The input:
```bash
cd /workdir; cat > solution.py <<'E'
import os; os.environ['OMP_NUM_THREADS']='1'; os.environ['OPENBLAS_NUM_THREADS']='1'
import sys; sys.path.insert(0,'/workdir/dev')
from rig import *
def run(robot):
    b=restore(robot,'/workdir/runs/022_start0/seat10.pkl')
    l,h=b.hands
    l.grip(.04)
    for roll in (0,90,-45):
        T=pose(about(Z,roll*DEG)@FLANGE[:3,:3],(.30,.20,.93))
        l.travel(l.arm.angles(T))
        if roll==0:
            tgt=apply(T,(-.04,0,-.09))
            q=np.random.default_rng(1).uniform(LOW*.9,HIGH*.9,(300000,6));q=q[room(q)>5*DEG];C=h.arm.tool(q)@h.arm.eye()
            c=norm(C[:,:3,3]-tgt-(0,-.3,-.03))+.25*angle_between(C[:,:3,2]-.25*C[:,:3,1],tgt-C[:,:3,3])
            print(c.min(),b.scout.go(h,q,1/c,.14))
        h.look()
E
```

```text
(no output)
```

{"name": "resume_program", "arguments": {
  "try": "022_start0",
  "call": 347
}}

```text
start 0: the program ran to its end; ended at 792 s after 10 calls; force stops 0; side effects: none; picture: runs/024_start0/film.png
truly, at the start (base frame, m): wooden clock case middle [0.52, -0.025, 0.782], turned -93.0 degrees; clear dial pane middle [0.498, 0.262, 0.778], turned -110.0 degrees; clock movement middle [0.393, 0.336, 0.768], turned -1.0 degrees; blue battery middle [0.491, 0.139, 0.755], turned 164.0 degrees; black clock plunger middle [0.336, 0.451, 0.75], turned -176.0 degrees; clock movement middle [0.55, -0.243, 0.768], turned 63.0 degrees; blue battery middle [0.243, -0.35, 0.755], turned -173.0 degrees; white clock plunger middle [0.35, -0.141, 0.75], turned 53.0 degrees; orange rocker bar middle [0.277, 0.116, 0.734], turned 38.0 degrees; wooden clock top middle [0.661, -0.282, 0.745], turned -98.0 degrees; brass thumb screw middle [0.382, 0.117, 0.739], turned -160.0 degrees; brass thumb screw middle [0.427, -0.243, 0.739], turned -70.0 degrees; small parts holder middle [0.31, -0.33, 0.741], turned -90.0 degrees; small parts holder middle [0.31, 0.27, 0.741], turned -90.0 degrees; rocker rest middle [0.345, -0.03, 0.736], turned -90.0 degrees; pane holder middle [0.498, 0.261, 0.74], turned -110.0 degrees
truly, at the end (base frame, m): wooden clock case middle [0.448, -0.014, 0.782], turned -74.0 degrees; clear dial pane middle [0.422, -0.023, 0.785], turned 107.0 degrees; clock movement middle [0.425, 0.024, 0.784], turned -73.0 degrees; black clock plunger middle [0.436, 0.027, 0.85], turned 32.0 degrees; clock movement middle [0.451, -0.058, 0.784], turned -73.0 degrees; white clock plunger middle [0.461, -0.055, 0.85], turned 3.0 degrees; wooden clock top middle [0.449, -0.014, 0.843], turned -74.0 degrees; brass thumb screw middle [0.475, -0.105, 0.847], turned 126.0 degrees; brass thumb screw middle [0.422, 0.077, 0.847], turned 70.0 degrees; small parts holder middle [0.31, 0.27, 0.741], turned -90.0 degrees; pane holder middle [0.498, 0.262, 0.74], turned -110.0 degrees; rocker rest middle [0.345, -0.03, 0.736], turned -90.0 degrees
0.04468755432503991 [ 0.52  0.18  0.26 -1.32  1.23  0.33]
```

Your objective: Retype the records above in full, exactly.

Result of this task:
```bash
cd /workdir; cat > solution.py <<'E'
import os; os.environ['OMP_NUM_THREADS']='1'; os.environ['OPENBLAS_NUM_THREADS']='1'
import sys; sys.path.insert(0,'/workdir/dev')
from rig import *
def run(robot):
    b=restore(robot,'/workdir/runs/022_start0/seat10.pkl')
    l,h=b.hands
    l.grip(.04)
    for roll in (0,90,-45):
        T=pose(about(Z,roll*DEG)@FLANGE[:3,:3],(.30,.20,.93))
        l.travel(l.arm.angles(T))
        if roll==0:
            tgt=apply(T,(-.04,0,-.09))
            q=np.random.default_rng(1).uniform(LOW*.9,HIGH*.9,(300000,6));q=q[room(q)>5*DEG];C=h.arm.tool(q)@h.arm.eye()
            c=norm(C[:,:3,3]-tgt-(0,-.3,-.03))+.25*angle_between(C[:,:3,2]-.25*C[:,:3,1],tgt-C[:,:3,3])
            print(c.min(),b.scout.go(h,q,1/c,.14))
        h.look()
E
```

```text
(no output)
```

{"name": "resume_program", "arguments": {
  "try": "022_start0",
  "call": 347
}}

```text
start 0: the program ran to its end; ended at 792 s after 10 calls; force stops 0; side effects: none; picture: runs/024_start0/film.png
truly, at the start (base frame, m): wooden clock case middle [0.52, -0.025, 0.782], turned -93.0 degrees; clear dial pane middle [0.498, 0.262, 0.778], turned -110.0 degrees; clock movement middle [0.393, 0.336, 0.768], turned -1.0 degrees; blue battery middle [0.491, 0.139, 0.755], turned 164.0 degrees; black clock plunger middle [0.336, 0.451, 0.75], turned -176.0 degrees; clock movement middle [0.55, -0.243, 0.768], turned 63.0 degrees; blue battery middle [0.243, -0.35, 0.755], turned -173.0 degrees; white clock plunger middle [0.35, -0.141, 0.75], turned 53.0 degrees; orange rocker bar middle [0.277, 0.116, 0.734], turned 38.0 degrees; wooden clock top middle [0.661, -0.282, 0.745], turned -98.0 degrees; brass thumb screw middle [0.382, 0.117, 0.739], turned -160.0 degrees; brass thumb screw middle [0.427, -0.243, 0.739], turned -70.0 degrees; small parts holder middle [0.31, -0.33, 0.741], turned -90.0 degrees; small parts holder middle [0.31, 0.27, 0.741], turned -90.0 degrees; rocker rest middle [0.345, -0.03, 0.736], turned -90.0 degrees; pane holder middle [0.498, 0.261, 0.74], turned -110.0 degrees
truly, at the end (base frame, m): wooden clock case middle [0.448, -0.014, 0.782], turned -74.0 degrees; clear dial pane middle [0.422, -0.023, 0.785], turned 107.0 degrees; clock movement middle [0.425, 0.024, 0.784], turned -73.0 degrees; black clock plunger middle [0.436, 0.027, 0.85], turned 32.0 degrees; clock movement middle [0.451, -0.058, 0.784], turned -73.0 degrees; white clock plunger middle [0.461, -0.055, 0.85], turned 3.0 degrees; wooden clock top middle [0.449, -0.014, 0.843], turned -74.0 degrees; brass thumb screw middle [0.475, -0.105, 0.847], turned 126.0 degrees; brass thumb screw middle [0.422, 0.077, 0.847], turned 70.0 degrees; small parts holder middle [0.31, 0.27, 0.741], turned -90.0 degrees; pane holder middle [0.498, 0.262, 0.74], turned -110.0 degrees; rocker rest middle [0.345, -0.03, 0.736], turned -90.0 degrees
0.04468755432503991 [ 0.52  0.18  0.26 -1.32  1.23  0.33]
```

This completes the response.